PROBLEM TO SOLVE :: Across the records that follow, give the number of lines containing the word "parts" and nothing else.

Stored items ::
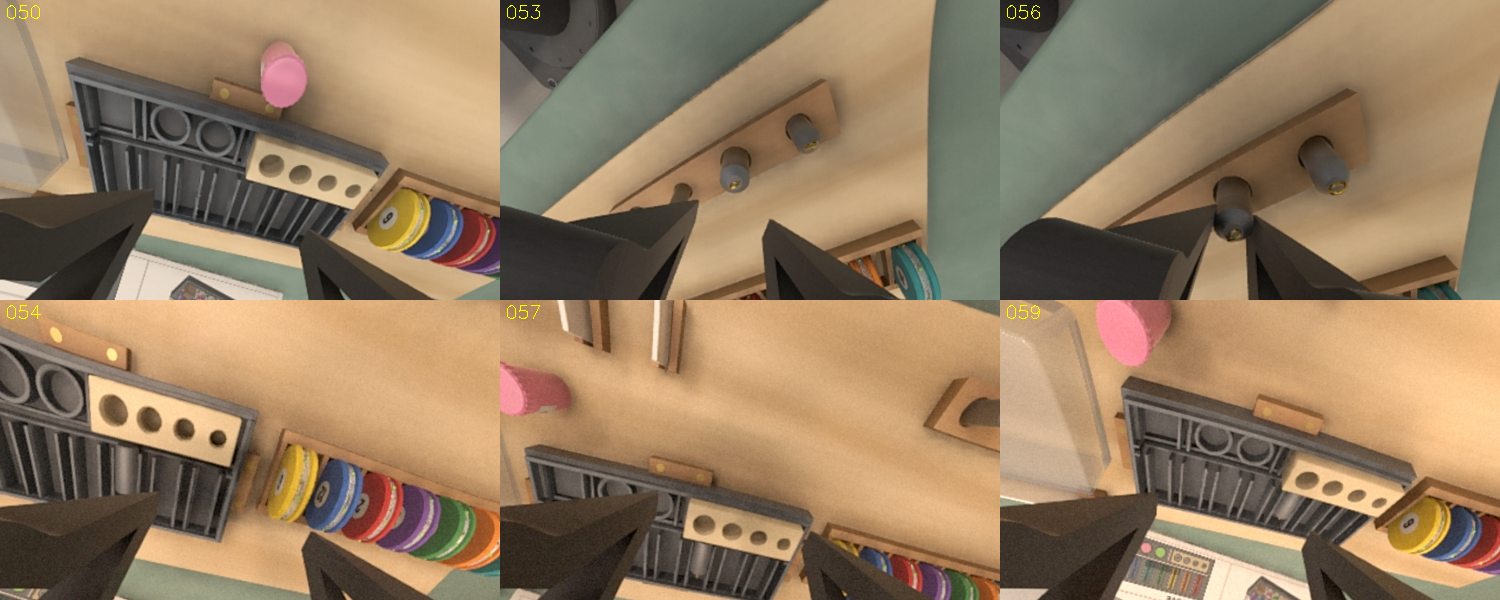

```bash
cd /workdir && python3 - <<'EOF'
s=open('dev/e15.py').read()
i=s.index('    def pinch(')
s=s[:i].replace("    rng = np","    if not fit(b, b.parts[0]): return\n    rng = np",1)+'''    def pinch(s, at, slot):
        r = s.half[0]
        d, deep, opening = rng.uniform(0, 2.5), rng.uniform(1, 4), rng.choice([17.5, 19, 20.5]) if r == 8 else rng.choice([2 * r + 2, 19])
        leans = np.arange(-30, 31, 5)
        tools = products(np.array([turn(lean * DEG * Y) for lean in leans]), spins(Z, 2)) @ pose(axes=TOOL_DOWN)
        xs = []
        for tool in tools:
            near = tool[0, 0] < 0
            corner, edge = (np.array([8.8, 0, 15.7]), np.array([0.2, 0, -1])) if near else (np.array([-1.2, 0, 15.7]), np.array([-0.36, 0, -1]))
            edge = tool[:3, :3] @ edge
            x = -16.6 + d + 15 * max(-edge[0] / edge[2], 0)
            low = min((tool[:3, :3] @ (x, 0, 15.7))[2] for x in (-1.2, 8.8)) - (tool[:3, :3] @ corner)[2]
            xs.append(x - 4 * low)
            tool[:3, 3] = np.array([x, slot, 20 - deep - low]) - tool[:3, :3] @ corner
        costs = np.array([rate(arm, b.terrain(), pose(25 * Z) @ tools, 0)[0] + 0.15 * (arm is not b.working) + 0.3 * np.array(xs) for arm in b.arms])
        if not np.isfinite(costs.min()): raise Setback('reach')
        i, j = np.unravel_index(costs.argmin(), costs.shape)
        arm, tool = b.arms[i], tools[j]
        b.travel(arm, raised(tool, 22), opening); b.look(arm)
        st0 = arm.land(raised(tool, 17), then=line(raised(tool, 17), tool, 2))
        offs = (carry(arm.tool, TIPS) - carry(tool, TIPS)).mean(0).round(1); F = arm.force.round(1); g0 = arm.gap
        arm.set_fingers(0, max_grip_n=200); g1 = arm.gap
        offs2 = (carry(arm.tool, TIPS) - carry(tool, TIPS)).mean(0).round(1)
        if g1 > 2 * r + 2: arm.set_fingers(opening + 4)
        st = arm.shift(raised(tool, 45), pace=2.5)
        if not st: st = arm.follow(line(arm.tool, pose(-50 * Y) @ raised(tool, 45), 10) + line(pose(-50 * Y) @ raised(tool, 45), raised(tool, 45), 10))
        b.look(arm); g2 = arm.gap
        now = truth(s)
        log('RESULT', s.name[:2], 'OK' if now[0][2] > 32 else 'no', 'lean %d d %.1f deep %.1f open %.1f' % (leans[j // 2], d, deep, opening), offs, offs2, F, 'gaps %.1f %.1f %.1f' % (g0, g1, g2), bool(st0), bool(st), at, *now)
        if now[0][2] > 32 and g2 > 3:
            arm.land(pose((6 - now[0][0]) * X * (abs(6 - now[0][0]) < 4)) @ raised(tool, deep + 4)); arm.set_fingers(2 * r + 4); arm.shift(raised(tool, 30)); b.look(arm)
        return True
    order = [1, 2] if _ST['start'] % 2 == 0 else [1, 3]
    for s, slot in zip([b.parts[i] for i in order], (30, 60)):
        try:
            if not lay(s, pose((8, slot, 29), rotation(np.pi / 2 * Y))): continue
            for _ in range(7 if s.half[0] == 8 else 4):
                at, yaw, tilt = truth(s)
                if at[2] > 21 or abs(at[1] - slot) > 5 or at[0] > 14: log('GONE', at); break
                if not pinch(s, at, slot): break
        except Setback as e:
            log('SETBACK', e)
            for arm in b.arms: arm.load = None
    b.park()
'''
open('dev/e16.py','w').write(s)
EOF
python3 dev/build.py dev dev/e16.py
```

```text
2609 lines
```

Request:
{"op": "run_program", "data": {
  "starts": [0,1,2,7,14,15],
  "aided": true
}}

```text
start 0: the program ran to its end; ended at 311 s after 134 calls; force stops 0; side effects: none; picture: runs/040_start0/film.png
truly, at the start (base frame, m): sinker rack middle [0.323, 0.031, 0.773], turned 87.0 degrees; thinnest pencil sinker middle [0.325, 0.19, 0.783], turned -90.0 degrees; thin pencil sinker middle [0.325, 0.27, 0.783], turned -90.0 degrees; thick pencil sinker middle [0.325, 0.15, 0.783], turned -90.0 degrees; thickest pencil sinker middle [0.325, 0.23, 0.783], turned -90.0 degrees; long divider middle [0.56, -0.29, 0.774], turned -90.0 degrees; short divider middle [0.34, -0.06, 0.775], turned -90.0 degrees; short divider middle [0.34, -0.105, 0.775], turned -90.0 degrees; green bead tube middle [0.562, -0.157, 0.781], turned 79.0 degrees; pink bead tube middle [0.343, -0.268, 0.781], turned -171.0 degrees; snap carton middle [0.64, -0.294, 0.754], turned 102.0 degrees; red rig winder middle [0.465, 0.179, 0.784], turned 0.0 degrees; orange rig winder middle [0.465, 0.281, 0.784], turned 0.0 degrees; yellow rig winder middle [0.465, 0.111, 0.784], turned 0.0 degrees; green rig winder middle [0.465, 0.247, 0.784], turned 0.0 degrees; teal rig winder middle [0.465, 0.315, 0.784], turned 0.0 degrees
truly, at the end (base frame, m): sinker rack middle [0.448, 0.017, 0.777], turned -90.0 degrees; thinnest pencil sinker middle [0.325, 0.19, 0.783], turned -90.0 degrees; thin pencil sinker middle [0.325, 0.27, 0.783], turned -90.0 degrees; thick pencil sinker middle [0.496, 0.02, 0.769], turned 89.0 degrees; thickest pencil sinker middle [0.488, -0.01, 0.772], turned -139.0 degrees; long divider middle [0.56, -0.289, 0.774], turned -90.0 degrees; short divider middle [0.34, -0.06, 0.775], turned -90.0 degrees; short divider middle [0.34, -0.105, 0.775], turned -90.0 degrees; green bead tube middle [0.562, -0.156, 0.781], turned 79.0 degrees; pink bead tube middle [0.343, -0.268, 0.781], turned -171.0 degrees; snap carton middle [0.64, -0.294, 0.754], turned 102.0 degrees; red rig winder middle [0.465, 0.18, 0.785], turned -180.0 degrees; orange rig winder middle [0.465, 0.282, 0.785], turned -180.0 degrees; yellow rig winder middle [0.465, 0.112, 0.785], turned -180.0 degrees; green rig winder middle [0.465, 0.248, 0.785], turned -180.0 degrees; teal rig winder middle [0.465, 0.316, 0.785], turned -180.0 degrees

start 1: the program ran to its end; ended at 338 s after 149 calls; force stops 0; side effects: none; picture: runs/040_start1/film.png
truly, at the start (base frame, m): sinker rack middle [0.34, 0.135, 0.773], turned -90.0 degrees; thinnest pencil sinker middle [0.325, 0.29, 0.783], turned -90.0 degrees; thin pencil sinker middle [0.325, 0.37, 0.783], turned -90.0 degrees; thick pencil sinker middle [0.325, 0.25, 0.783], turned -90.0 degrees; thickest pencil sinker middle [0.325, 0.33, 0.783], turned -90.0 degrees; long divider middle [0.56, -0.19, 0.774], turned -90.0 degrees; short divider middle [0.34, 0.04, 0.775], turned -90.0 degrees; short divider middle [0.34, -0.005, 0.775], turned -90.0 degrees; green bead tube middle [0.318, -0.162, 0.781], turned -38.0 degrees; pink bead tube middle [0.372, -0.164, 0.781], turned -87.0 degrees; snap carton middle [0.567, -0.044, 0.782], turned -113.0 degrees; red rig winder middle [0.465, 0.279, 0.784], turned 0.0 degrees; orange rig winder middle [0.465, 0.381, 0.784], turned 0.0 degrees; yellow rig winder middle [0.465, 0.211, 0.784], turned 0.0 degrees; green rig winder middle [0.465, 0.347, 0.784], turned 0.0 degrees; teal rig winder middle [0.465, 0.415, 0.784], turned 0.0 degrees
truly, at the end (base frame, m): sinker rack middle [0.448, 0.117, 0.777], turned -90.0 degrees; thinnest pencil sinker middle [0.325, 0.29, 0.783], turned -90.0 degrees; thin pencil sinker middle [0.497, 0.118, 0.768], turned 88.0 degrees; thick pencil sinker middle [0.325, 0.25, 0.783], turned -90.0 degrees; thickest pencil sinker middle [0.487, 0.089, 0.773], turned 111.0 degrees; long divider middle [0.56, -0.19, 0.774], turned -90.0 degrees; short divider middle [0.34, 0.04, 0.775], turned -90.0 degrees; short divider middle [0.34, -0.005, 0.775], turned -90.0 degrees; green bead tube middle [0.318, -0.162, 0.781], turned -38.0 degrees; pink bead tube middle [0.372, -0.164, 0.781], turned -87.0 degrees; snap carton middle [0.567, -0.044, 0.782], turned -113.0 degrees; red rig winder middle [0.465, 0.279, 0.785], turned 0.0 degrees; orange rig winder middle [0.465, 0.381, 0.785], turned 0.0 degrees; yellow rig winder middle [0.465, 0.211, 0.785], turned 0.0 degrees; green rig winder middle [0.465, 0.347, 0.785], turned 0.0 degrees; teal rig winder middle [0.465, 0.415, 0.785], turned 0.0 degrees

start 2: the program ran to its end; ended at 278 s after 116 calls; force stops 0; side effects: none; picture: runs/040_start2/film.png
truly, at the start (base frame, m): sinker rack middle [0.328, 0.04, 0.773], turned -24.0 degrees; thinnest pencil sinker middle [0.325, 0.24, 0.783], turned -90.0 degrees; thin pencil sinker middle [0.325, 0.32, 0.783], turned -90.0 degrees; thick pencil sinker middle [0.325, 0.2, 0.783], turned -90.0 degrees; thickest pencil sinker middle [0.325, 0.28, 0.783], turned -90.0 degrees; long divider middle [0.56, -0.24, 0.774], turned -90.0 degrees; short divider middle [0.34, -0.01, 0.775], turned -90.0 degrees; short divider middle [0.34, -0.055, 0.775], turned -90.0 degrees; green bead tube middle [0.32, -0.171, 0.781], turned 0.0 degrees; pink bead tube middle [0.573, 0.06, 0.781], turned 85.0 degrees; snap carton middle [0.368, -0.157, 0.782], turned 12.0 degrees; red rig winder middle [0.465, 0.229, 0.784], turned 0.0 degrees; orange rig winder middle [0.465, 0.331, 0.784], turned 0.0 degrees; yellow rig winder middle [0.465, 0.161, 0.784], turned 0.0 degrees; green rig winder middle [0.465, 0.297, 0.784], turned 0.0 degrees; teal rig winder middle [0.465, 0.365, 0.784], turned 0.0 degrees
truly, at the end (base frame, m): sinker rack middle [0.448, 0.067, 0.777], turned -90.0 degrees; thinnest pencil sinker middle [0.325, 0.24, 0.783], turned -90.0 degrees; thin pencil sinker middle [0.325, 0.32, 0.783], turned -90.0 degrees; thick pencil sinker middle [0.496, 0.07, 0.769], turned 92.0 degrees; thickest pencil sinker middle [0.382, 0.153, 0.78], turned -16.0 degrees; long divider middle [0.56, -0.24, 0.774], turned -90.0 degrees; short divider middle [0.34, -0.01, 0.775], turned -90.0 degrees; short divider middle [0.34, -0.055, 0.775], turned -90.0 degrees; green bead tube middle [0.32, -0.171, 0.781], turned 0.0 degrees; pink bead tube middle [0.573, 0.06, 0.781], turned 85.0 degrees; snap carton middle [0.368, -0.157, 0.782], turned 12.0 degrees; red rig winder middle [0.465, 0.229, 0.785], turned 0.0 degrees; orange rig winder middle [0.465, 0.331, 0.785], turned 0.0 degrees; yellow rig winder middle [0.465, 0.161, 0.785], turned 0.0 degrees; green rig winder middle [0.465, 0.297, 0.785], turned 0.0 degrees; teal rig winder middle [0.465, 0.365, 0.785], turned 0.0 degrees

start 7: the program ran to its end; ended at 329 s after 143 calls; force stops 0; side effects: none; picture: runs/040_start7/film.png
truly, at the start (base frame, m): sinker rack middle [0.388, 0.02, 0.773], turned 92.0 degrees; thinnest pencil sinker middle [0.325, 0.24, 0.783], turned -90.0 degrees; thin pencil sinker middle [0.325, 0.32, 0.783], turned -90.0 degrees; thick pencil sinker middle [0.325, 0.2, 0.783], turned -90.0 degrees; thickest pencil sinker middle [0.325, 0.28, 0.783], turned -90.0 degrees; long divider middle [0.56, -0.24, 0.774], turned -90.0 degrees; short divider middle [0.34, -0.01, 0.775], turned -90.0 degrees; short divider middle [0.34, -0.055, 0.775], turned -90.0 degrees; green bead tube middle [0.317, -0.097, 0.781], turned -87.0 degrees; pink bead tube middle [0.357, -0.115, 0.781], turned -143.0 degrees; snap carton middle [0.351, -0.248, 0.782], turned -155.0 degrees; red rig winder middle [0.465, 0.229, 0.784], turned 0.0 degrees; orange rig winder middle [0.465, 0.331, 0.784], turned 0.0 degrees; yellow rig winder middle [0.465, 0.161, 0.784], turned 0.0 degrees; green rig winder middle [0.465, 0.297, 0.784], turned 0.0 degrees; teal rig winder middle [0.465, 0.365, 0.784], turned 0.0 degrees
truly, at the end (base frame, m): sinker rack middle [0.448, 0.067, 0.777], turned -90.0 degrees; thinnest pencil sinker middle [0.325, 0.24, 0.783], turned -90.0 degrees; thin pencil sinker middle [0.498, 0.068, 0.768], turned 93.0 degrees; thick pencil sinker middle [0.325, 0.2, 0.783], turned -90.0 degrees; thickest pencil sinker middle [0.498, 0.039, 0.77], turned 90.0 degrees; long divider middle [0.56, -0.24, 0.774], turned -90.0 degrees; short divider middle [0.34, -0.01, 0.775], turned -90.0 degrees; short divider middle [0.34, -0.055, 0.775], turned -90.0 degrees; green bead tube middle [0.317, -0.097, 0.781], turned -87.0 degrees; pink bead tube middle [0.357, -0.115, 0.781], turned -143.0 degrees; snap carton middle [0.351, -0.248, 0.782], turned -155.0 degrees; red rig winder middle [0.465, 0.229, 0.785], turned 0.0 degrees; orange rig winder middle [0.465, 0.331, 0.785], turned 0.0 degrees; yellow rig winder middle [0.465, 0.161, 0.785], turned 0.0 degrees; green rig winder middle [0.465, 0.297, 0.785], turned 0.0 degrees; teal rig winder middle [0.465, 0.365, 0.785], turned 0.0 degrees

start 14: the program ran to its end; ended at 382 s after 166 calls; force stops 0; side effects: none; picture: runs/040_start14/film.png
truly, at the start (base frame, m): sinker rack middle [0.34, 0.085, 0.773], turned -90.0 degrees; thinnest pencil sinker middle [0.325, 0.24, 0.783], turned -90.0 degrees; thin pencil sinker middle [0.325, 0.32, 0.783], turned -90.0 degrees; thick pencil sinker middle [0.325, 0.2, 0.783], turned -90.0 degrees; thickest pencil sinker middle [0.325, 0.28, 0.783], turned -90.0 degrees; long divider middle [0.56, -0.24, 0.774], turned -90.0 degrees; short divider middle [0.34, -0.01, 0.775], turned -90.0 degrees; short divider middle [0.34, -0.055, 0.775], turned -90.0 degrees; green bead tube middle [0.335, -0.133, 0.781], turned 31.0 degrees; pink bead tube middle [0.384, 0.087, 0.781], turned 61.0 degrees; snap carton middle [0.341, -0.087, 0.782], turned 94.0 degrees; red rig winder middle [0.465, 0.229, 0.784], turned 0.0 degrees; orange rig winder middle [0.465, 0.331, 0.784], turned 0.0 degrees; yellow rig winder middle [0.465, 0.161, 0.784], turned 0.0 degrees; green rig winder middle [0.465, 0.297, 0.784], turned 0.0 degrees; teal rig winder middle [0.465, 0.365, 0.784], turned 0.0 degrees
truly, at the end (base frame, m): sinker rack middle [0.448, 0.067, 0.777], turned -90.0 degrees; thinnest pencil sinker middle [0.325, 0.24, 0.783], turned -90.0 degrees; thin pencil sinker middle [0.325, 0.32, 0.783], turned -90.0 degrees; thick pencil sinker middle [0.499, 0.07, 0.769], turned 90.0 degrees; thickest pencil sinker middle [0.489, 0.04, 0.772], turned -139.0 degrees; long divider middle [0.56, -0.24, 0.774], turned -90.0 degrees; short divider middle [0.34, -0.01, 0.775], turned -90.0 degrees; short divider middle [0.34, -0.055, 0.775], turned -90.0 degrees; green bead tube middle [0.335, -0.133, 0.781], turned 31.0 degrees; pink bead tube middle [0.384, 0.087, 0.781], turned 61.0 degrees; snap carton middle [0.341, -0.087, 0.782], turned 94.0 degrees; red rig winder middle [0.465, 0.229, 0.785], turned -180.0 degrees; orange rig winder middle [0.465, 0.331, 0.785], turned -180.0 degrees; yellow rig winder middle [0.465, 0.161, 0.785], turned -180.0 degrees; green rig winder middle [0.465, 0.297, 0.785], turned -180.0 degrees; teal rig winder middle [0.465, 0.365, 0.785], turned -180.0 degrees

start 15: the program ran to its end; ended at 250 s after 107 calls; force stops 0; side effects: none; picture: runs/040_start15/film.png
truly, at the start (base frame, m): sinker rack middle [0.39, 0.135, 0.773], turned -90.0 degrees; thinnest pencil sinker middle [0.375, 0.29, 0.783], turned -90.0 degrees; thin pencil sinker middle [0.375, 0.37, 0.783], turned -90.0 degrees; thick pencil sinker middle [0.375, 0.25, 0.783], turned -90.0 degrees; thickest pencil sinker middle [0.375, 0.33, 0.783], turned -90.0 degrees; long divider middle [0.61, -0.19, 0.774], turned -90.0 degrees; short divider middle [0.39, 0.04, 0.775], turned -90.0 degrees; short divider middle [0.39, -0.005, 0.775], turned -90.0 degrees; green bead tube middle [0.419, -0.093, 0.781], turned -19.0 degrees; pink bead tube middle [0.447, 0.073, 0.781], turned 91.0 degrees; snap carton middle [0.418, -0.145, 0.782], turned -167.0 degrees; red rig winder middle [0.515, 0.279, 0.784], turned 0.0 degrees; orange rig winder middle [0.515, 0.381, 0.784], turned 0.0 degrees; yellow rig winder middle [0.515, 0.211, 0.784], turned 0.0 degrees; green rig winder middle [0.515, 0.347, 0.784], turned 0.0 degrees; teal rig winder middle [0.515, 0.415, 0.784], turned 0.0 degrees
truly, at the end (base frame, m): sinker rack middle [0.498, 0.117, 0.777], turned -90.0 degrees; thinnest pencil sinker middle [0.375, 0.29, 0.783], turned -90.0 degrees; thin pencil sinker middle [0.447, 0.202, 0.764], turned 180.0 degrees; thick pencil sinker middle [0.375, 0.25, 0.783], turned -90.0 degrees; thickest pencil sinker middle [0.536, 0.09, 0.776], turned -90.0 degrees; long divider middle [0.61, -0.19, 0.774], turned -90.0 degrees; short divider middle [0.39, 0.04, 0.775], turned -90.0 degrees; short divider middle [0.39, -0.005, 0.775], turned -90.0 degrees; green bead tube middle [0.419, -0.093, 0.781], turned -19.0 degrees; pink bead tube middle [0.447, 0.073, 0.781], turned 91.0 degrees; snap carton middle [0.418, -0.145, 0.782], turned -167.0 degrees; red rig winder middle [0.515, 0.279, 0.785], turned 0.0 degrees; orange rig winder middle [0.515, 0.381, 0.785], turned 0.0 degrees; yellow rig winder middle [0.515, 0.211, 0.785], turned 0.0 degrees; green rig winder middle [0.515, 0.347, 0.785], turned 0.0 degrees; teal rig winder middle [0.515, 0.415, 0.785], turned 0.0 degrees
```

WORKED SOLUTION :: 2